Vom Polizeipräsidium Ravensburg kamen Polizeipräsident Uwe Stürmer sowie Vertreter der Schutzpolizeidirektion, des Führungs- und Einsatzstabes und des Referats Prävention ebenso wie die Leiter der Polizeireviere in Überlingen und Friedrichshafen sowie die Koordinatorin für jugendliche Intensivtäter der Kriminalpolizeidirektion Friedrichshafen ins Landratsamt. Landrat Lothar Wölfle sowie die Dezernentin und Dezernenten der Kreisverwaltung waren die Gesprächspartner aus dem Bodenseekreis. „Die Zusammenarbeit ist pragmatisch und unkompliziert“, haben sich beide Seiten gegenseitig bestätigt. Das habe sich jüngst etwa bei der Baumbesetzung im Weingartenwald bei Hagnau bewährt. Bereits jetzt bestehen Arbeitsgruppen zu den Themen Lebensmittelüberwachung oder Jugendkriminalität. Weitere sollen folgen, so etwa zur Cybersicherheit oder bedarfsorientiert zu einer Sicherheitspartnerschaft. Welche Schäden durch Hackerangriffe angerichtet werden können, musste jüngst eine mittelständische Unternehmensgruppe im Landkreis Ravensburg erfahren oder auch der Landkreis Anhalt-Bitterfeld in Sachsen-Anhalt. Mit verschiedenen Veranstaltungen will die Sicherheitskonferenz für mehr Sensibilität für dieses wichtige Zukunftsthema sorgen.

Wie Polizeipräsident Stürmer in der letzten Sitzung des Jugendhilfeausschusses des Bodenseekreises berichtet, mache ihm die Zahl der „jugendlichen Intensivtäter“ im Landkreis Sorgen. Dies sind aktuell etwa zehn Personen. Darunter versteht die Polizei junge Menschen, die in einem bestimmten Zeitraum mit einer festgeschriebenen Anzahl von Straftaten aus bestimmten Deliktsbereichen aufgefallen sind. Da bei den Strafverfahren die Jugendgerichtshilfe des Landkreises mit eingebunden werden muss, gibt es in diesen Fällen bereits einen guten Kontakt zwischen Polizei und Landratsamt. Die bisher bereits praktizierte Zusammenarbeit mit der Führerscheinbehörde soll in diesem Kontext noch weiter intensiviert werden. Denn nach dem Straßenverkehrsgesetz darf nur der ein Kraftfahrzeug führen, der dazu „charakterlich geeignet“ ist. Auffälliges Verhalten durch wiederholte Straftaten stellt eine derartige charakterliche Eignung regelmäßig infrage und kann somit führerscheinrechtliche Maßnahmen nach sich ziehen. Ähnliches gilt auch für die sogenannte „Auto-Poserszene“, die jüngst in Friedrichshafen aufgefallen ist. Der Landkreis wird dazu den Verkehrssicherheitsrat einberufen, um hier im Verbund gegenzusteuern. Mit gemeinsamen Aktionen werden der Bodenseekreis und die Polizei zu mehr Zivilcourage aufrufen und Menschen, die sich beispielgebend engagiert haben, künftig öffentlich auszeichnen und würdigen.

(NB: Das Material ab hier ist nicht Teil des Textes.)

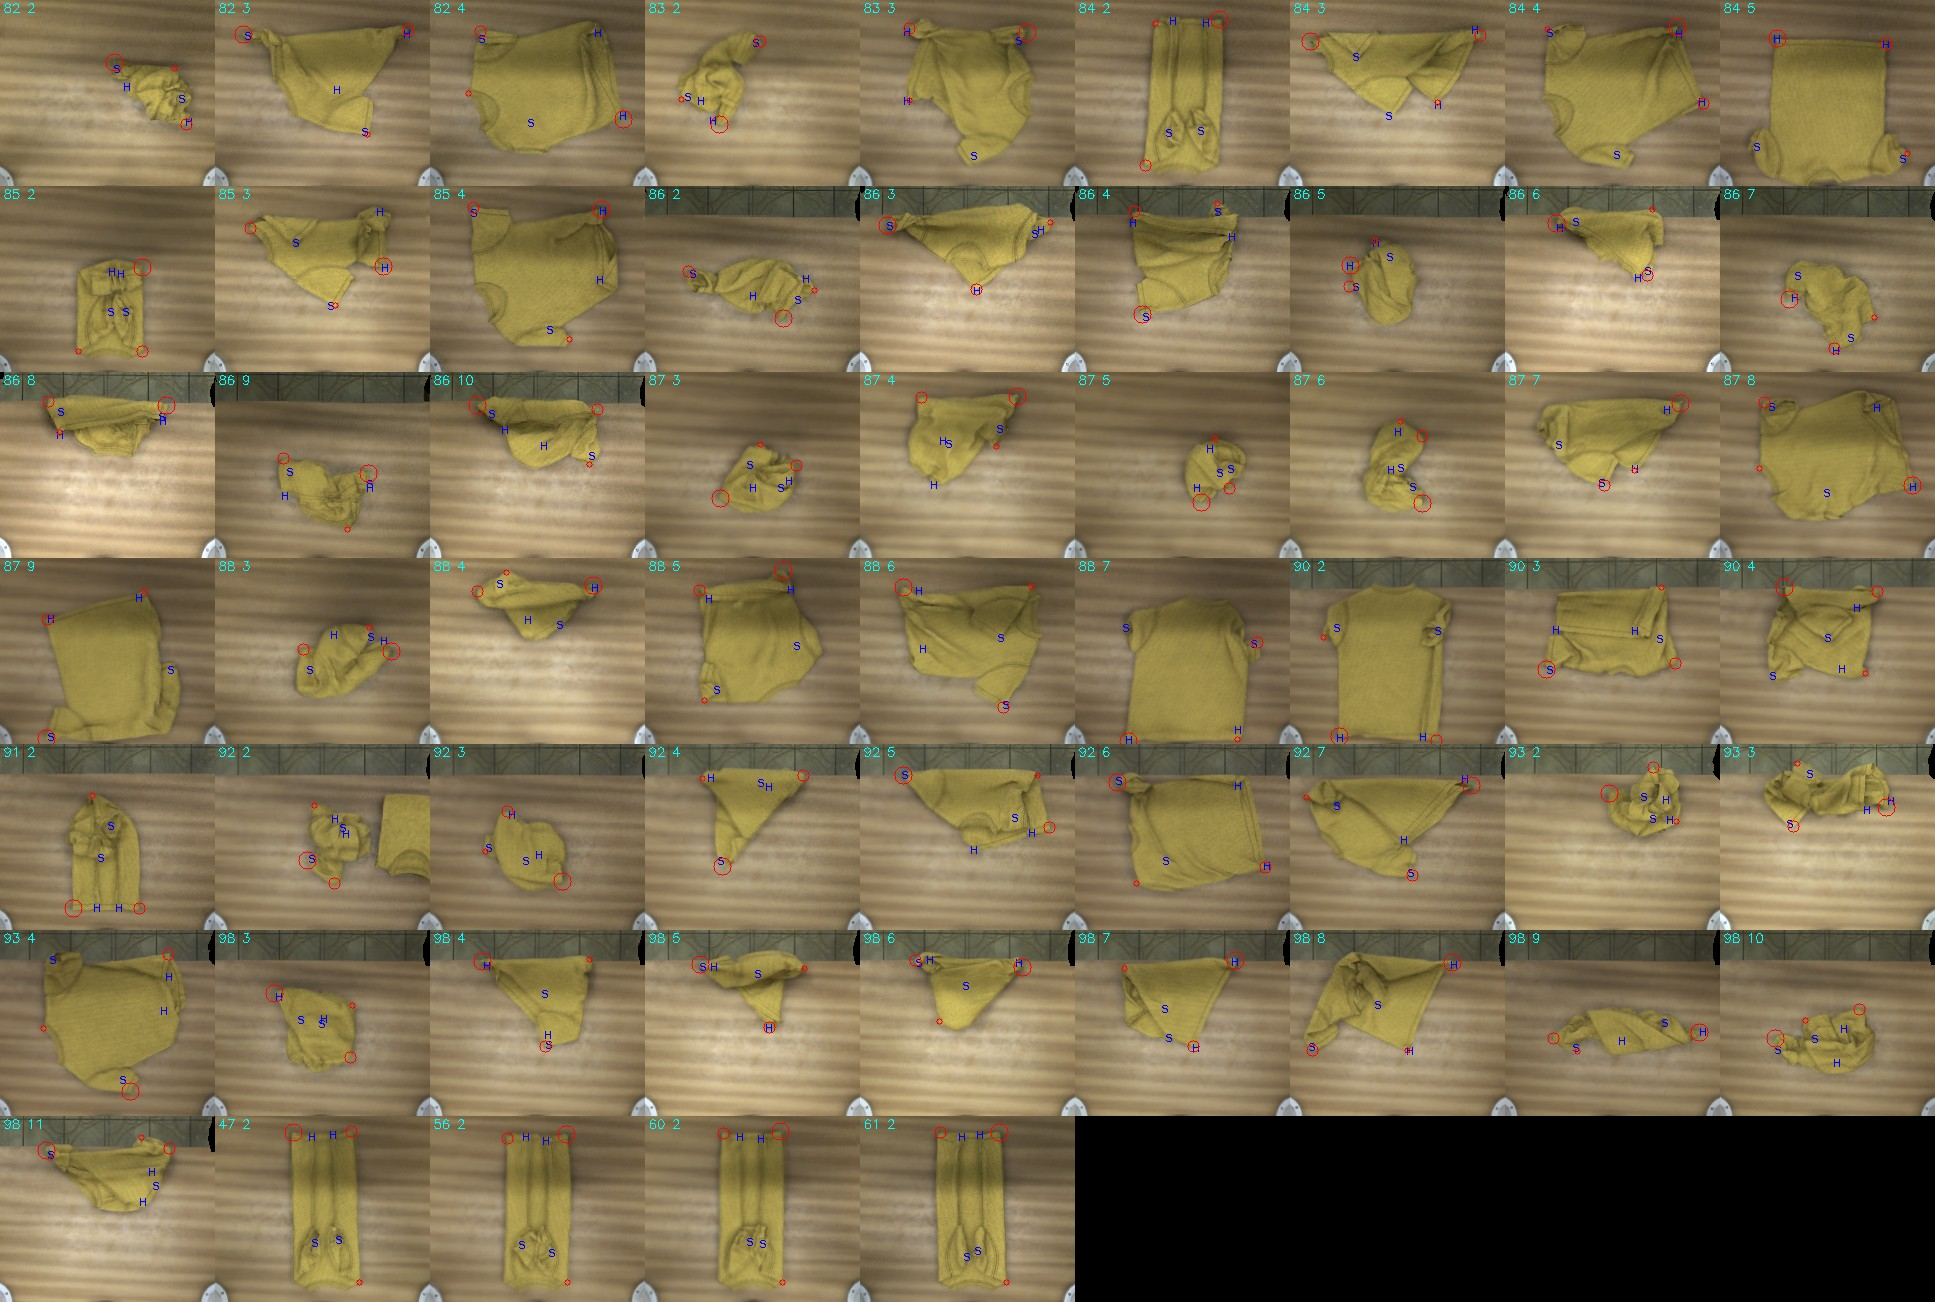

Polizeipräsident Stürmer und Landrat Wölfle zeigten sich sehr zufrieden mit dem Ergebnis der Sicherheitskonferenz. „Wir können gut miteinander und unser noch enger abgestimmtes Vorgehen wird die Sicherheit im Bodenseekreis weiter verbessern“, so das Fazit der beiden Behördenleiter.